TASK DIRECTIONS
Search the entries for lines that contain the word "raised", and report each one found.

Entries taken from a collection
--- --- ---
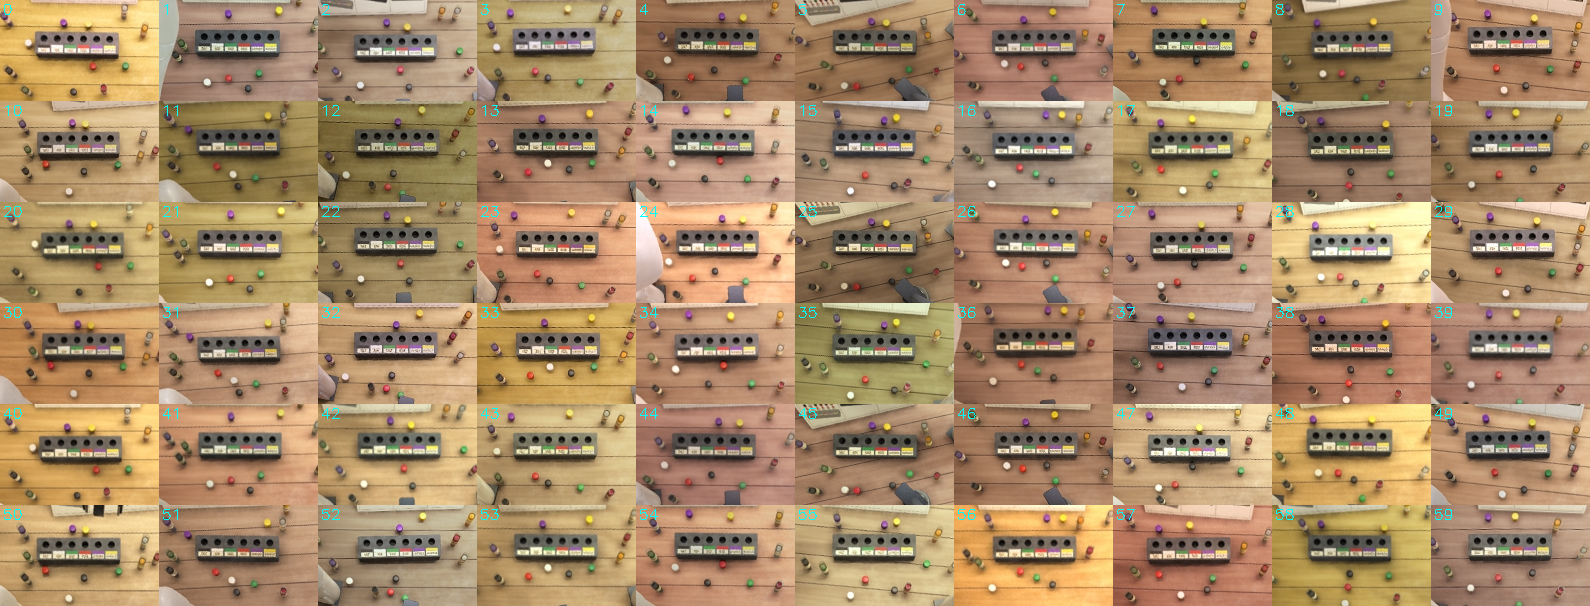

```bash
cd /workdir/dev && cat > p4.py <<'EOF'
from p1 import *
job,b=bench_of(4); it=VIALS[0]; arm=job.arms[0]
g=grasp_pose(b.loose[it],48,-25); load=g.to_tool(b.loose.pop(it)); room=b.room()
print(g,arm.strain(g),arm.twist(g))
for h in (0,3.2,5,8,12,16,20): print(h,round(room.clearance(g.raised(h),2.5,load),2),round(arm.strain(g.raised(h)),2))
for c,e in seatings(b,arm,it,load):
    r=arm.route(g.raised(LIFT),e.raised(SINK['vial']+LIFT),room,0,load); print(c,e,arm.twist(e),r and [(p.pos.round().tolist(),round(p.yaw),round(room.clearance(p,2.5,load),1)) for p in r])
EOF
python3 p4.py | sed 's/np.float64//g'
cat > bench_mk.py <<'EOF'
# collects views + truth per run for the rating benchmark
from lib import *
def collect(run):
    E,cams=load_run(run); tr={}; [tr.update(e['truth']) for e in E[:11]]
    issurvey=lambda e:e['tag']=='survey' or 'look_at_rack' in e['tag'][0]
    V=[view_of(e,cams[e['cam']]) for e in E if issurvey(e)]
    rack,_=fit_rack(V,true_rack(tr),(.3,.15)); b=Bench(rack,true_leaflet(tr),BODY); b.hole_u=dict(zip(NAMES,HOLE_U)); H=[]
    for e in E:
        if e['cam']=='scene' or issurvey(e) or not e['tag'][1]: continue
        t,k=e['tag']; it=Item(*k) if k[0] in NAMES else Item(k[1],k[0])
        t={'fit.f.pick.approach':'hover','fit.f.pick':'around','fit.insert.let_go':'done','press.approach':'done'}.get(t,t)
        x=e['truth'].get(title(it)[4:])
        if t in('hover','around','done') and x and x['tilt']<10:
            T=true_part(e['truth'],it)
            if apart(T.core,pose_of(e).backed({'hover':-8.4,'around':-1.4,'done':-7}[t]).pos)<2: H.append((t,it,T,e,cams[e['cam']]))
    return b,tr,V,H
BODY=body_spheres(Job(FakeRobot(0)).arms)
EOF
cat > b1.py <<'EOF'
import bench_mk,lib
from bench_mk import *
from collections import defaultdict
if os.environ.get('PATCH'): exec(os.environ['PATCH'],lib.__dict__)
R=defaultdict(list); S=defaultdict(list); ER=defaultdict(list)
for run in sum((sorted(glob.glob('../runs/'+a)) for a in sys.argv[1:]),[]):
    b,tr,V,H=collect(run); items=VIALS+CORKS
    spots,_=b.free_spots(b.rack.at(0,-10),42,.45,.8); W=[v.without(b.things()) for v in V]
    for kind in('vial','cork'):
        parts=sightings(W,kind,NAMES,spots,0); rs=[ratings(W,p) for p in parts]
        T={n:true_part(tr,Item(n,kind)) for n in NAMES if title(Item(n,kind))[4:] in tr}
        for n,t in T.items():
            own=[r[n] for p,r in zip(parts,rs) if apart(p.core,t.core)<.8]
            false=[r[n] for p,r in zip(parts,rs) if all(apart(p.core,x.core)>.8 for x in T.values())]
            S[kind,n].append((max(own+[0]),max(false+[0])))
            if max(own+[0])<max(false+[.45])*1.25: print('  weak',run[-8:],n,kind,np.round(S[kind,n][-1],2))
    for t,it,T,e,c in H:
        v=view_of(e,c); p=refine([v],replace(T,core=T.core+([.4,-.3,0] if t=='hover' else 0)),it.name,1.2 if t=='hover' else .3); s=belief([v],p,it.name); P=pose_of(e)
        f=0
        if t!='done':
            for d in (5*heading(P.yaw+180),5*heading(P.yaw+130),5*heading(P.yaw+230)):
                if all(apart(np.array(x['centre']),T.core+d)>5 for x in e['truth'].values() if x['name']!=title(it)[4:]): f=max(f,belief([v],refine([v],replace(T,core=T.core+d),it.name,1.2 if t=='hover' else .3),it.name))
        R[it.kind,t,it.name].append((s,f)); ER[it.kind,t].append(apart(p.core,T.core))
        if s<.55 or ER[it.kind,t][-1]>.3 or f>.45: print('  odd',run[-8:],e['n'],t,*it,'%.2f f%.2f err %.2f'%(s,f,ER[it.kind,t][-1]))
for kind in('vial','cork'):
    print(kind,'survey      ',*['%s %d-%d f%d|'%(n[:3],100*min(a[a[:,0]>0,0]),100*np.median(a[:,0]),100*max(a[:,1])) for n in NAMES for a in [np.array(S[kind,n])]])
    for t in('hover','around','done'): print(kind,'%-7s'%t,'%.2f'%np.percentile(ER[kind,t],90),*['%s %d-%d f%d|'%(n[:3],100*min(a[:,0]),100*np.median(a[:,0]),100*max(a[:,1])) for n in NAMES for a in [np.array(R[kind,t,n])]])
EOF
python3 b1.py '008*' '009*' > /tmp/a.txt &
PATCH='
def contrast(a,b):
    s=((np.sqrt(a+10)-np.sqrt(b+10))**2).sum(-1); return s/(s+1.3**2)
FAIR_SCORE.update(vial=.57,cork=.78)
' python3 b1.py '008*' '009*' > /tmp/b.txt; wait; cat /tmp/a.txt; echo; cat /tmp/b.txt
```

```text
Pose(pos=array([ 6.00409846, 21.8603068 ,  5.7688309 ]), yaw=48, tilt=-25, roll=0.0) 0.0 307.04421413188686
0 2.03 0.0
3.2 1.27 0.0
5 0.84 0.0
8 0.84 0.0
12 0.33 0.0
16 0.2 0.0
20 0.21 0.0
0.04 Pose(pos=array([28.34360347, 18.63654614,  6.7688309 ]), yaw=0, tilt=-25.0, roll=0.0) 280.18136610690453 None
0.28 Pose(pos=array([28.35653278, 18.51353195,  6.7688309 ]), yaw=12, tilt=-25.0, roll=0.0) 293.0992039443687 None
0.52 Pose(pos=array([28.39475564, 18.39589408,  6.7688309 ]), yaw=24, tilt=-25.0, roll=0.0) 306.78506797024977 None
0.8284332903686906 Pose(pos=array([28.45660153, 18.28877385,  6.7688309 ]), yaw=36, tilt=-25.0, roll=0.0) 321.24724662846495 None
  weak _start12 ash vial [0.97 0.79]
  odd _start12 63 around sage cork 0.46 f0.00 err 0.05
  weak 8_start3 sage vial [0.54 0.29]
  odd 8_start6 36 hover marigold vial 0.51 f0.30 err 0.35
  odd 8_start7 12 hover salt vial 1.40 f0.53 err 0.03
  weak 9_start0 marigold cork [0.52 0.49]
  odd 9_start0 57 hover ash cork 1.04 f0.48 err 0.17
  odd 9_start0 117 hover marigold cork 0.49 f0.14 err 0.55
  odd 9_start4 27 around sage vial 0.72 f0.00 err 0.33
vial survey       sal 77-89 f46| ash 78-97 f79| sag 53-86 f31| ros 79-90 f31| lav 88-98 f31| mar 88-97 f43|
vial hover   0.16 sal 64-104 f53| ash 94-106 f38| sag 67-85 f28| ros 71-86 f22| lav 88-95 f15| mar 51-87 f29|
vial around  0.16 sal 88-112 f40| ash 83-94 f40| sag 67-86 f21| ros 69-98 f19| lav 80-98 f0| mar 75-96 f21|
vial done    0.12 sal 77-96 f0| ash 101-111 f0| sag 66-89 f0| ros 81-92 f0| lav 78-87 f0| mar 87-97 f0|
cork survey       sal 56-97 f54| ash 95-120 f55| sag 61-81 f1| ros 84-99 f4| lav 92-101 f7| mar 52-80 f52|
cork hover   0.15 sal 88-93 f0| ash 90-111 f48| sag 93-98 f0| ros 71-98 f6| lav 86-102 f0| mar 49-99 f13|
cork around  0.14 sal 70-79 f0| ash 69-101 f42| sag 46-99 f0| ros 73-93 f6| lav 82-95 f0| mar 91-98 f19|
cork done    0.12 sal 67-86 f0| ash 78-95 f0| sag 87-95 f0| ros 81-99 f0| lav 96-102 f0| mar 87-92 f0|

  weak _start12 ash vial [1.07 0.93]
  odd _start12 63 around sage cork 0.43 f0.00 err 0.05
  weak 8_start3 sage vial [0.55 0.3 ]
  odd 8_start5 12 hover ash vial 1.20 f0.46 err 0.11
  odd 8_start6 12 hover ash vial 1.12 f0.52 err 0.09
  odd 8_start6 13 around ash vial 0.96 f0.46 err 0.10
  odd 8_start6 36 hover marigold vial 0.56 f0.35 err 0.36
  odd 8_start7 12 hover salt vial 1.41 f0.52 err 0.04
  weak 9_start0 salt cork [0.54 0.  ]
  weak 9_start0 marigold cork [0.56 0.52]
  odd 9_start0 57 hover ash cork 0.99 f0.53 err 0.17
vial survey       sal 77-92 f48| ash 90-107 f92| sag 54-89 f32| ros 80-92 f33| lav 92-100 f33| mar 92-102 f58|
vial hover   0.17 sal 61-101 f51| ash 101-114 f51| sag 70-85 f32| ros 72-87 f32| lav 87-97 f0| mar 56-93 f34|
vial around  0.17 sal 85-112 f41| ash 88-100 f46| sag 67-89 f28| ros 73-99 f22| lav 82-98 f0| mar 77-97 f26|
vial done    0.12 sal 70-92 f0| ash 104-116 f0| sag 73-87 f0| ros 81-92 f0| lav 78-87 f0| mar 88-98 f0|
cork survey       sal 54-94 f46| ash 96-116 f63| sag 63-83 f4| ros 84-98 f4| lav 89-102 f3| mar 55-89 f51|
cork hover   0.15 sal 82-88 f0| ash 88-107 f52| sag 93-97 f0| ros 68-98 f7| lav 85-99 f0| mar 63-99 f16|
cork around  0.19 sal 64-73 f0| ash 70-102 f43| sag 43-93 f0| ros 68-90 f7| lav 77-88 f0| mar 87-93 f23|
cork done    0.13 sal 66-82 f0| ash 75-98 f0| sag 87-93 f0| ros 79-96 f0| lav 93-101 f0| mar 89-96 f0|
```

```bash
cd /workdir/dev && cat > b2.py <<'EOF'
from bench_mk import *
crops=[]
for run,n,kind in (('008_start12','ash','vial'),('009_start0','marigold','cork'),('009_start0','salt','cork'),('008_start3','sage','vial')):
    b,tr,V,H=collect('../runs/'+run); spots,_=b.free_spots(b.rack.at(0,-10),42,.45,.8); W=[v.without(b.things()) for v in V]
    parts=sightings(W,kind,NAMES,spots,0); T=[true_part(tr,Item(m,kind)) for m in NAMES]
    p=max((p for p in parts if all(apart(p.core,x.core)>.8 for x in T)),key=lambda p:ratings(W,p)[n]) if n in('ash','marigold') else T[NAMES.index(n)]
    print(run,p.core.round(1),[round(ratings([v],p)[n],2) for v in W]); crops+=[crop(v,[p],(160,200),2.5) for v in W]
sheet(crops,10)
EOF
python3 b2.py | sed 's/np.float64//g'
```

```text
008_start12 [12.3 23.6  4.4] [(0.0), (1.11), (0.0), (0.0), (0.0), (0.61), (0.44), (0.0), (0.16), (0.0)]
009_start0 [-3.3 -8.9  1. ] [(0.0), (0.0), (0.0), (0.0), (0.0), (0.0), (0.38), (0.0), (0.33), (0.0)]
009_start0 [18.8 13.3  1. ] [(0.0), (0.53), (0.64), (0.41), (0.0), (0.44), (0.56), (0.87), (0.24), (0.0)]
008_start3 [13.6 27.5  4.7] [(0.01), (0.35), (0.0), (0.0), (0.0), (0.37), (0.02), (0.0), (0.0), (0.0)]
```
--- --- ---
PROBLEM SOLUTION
for h in (0,3.2,5,8,12,16,20): print(h,round(room.clearance(g.raised(h),2.5,load),2),round(arm.strain(g.raised(h)),2))
    r=arm.route(g.raised(LIFT),e.raised(SINK['vial']+LIFT),room,0,load); print(c,e,arm.twist(e),r and [(p.pos.round().tolist(),round(p.yaw),round(room.clearance(p,2.5,load),1)) for p in r])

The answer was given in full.